The militants who are carrying the guns also spoke, exonerating the leaders of the Niger-Delta and pointed accusing fingers at the Federal Government. Cynthia Whyte is an authoritative voice in the Niger-Delta struggle and is the spokesperson of the Joint Revolutionary Council, JRC, an amalgam of the fighting units of the Movement for Emancipation of the Niger-Delta, MEND, the Reformed -Niger-Delta Peoples Volunteer Force, RNDPVF, and some other militia groups in the Niger-Delta.
The talking head said the "greater than before agitation" in the Niger-Delta today is as a result of the "greater than ever impudence" of the Nigerian state in dealing with the socio-economic and environmental problems of the Niger-Delta. Also the spokesman of the MEND, Jomo Gbomo, in response via electronic mail to an enquiry said the North is to blame. Vanguard captures the machinations in this report.
IT'S an aphorism that to mediate in an argument, the mediator does not come with a knife that cuts - but a needle that sews. And so, when the Northern group, Arewa Consultative Forum, ACF, last weekend, hopped into the conflict between the Federal Government and militants in the Niger-Delta at a time Niger-Delta leaders were also sweating it out with the Federal Government over a planned Niger-Delta Summit with a Northerner, Prof Ibrahim Gambari, as the chairman of the Steering Committee, it was sensibly thought that they would come with a needle to manage the tense state of affairs.
But shockingly, the Northern leaders exacerbated the matter by accusing their Niger-Delta counterparts of being responsible for the worsening militancy problem in the region.
In a communiqué issued at the end of its national executive council meeting in Kaduna, the influential group slammed leaders of the region for wasting the huge resources accrued to their people in the last couple of years and failing to invest in developmental projects for the enhanced standard of living of the people.
Though, it sympathized with the people of the region for the environmental degradation due to oil exploration without commensurate efforts at mitigating their sufferings, it noted that recent regimes have embarked on spirited efforts to address the Niger-Delta region and pointed at the defunct OMPADEC and the Niger Delta Development Commission (NDDC), aside the 13 per cent derivation formula.
It said it was because of such a formula that ... "a state in the Niger-Delta region would have a budget of N377 billion while another state in the same country would have N53 billion as its budget".
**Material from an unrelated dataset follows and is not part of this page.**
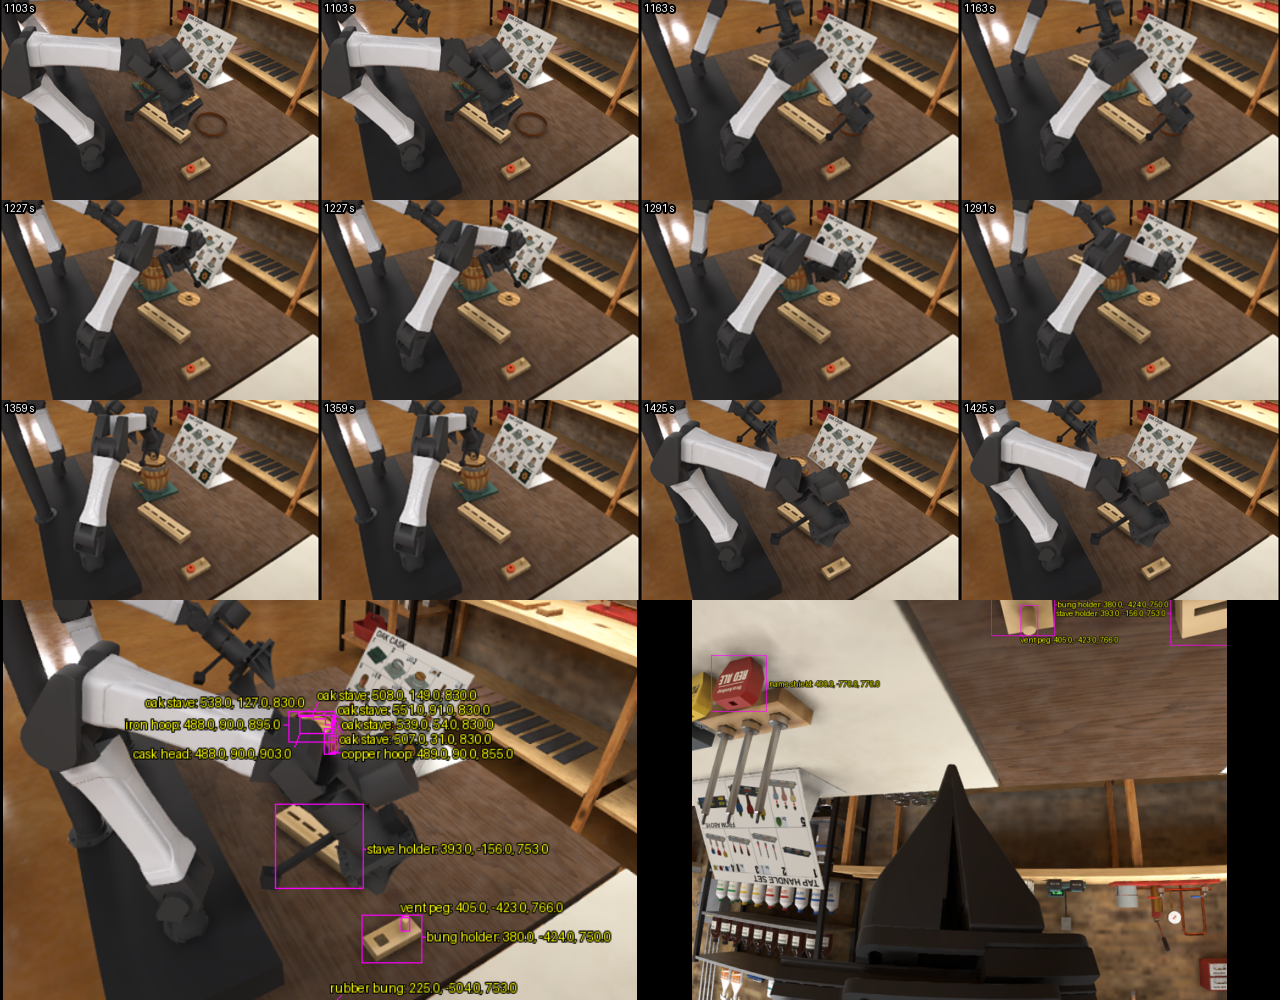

According to the communiqué, which dripped with venom, as fresh as last month (May) "some states in the Niger-Delta took home as much as N42 billion while many of the non-oil producing states went home with a paltry N6billion".
It submitted, "If these huge resources have not translated into developmental projects and enhanced standard of living, then it is simply not fair to blame the national government alone; the managers of these resources in the Niger-Delta region are more culpable".
It then embarked on a voyage of sermonisation to the people, that they should "have a rethink of their manner of agitations with a view to improving on their management practices of resources made available to them as well as to embark on constructive engagements with the rest of the country in the national interest of fairness, socio-economic justice and for unity of the country".
Speaking to the Niger-Delta youths, the group said:
"Taking up arms against one's fatherland in an endless manner can never solve problems", adding also that the insecurity being visited on the region by violent militants was internecine in the sense that it scares away foreign investors at the collective peril of the entire nation.
It was not clear whether the upbraiding of both the youths and elders of the Niger-Delta region, who, they literally accused of not giving their wards home-training was meant to test the depth of the river. But if that was the intention, you do not test the depth of a river with both feet.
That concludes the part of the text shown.